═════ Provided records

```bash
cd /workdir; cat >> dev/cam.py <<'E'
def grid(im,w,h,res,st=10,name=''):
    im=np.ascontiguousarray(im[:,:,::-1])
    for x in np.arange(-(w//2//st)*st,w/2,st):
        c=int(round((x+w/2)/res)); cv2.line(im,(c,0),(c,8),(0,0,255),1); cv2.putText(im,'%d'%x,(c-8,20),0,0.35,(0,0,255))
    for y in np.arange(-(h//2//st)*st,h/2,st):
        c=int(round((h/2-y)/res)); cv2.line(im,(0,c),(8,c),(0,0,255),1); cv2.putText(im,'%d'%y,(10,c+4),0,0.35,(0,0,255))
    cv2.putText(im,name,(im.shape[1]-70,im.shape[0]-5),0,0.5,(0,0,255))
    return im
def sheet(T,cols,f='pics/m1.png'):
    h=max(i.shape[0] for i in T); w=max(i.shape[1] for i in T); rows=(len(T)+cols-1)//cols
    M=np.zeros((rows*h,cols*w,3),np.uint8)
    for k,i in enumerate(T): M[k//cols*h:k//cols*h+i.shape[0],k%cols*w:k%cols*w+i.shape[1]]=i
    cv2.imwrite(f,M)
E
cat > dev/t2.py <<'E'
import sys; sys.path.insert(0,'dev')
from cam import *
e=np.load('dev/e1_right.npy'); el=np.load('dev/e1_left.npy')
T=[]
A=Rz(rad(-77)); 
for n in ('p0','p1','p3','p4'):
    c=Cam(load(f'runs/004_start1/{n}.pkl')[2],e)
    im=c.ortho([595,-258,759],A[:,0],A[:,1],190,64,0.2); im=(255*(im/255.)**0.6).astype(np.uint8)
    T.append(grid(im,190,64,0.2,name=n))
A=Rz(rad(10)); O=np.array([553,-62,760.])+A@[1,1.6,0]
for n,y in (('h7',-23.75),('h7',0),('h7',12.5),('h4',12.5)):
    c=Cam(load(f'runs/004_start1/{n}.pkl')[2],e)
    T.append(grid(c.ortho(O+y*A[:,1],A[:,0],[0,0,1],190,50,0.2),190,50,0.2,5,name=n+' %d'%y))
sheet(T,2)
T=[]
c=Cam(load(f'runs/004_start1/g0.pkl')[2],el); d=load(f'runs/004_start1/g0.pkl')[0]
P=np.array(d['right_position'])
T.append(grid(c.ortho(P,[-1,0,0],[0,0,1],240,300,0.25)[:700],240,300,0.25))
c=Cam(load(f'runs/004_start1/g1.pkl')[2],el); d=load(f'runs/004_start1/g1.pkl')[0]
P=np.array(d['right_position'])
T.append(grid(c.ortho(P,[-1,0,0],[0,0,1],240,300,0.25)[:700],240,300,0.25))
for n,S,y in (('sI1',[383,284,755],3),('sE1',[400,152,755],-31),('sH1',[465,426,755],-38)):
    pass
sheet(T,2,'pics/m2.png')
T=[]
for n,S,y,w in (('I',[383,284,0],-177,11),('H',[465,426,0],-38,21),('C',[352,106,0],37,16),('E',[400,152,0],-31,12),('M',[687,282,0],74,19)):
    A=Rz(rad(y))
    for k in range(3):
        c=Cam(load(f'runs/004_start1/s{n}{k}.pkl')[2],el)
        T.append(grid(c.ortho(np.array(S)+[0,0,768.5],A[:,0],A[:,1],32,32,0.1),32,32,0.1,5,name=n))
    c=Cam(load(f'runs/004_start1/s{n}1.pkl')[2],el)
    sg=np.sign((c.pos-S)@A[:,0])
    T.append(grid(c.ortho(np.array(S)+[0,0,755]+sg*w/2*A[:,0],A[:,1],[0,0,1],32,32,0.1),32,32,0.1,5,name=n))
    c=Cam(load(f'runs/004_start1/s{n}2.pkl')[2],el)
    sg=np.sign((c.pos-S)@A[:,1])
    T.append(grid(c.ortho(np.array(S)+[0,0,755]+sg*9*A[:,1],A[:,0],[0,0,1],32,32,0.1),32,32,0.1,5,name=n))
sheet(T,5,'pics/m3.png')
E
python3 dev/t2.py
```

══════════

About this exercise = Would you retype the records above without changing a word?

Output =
```bash
cd /workdir; cat >> dev/cam.py <<'E'
def grid(im,w,h,res,st=10,name=''):
    im=np.ascontiguousarray(im[:,:,::-1])
    for x in np.arange(-(w//2//st)*st,w/2,st):
        c=int(round((x+w/2)/res)); cv2.line(im,(c,0),(c,8),(0,0,255),1); cv2.putText(im,'%d'%x,(c-8,20),0,0.35,(0,0,255))
    for y in np.arange(-(h//2//st)*st,h/2,st):
        c=int(round((h/2-y)/res)); cv2.line(im,(0,c),(8,c),(0,0,255),1); cv2.putText(im,'%d'%y,(10,c+4),0,0.35,(0,0,255))
    cv2.putText(im,name,(im.shape[1]-70,im.shape[0]-5),0,0.5,(0,0,255))
    return im
def sheet(T,cols,f='pics/m1.png'):
    h=max(i.shape[0] for i in T); w=max(i.shape[1] for i in T); rows=(len(T)+cols-1)//cols
    M=np.zeros((rows*h,cols*w,3),np.uint8)
    for k,i in enumerate(T): M[k//cols*h:k//cols*h+i.shape[0],k%cols*w:k%cols*w+i.shape[1]]=i
    cv2.imwrite(f,M)
E
cat > dev/t2.py <<'E'
import sys; sys.path.insert(0,'dev')
from cam import *
e=np.load('dev/e1_right.npy'); el=np.load('dev/e1_left.npy')
T=[]
A=Rz(rad(-77)); 
for n in ('p0','p1','p3','p4'):
    c=Cam(load(f'runs/004_start1/{n}.pkl')[2],e)
    im=c.ortho([595,-258,759],A[:,0],A[:,1],190,64,0.2); im=(255*(im/255.)**0.6).astype(np.uint8)
    T.append(grid(im,190,64,0.2,name=n))
A=Rz(rad(10)); O=np.array([553,-62,760.])+A@[1,1.6,0]
for n,y in (('h7',-23.75),('h7',0),('h7',12.5),('h4',12.5)):
    c=Cam(load(f'runs/004_start1/{n}.pkl')[2],e)
    T.append(grid(c.ortho(O+y*A[:,1],A[:,0],[0,0,1],190,50,0.2),190,50,0.2,5,name=n+' %d'%y))
sheet(T,2)
T=[]
c=Cam(load(f'runs/004_start1/g0.pkl')[2],el); d=load(f'runs/004_start1/g0.pkl')[0]
P=np.array(d['right_position'])
T.append(grid(c.ortho(P,[-1,0,0],[0,0,1],240,300,0.25)[:700],240,300,0.25))
c=Cam(load(f'runs/004_start1/g1.pkl')[2],el); d=load(f'runs/004_start1/g1.pkl')[0]
P=np.array(d['right_position'])
T.append(grid(c.ortho(P,[-1,0,0],[0,0,1],240,300,0.25)[:700],240,300,0.25))
for n,S,y in (('sI1',[383,284,755],3),('sE1',[400,152,755],-31),('sH1',[465,426,755],-38)):
    pass
sheet(T,2,'pics/m2.png')
T=[]
for n,S,y,w in (('I',[383,284,0],-177,11),('H',[465,426,0],-38,21),('C',[352,106,0],37,16),('E',[400,152,0],-31,12),('M',[687,282,0],74,19)):
    A=Rz(rad(y))
    for k in range(3):
        c=Cam(load(f'runs/004_start1/s{n}{k}.pkl')[2],el)
        T.append(grid(c.ortho(np.array(S)+[0,0,768.5],A[:,0],A[:,1],32,32,0.1),32,32,0.1,5,name=n))
    c=Cam(load(f'runs/004_start1/s{n}1.pkl')[2],el)
    sg=np.sign((c.pos-S)@A[:,0])
    T.append(grid(c.ortho(np.array(S)+[0,0,755]+sg*w/2*A[:,0],A[:,1],[0,0,1],32,32,0.1),32,32,0.1,5,name=n))
    c=Cam(load(f'runs/004_start1/s{n}2.pkl')[2],el)
    sg=np.sign((c.pos-S)@A[:,1])
    T.append(grid(c.ortho(np.array(S)+[0,0,755]+sg*9*A[:,1],A[:,0],[0,0,1],32,32,0.1),32,32,0.1,5,name=n))
sheet(T,5,'pics/m3.png')
E
python3 dev/t2.py
```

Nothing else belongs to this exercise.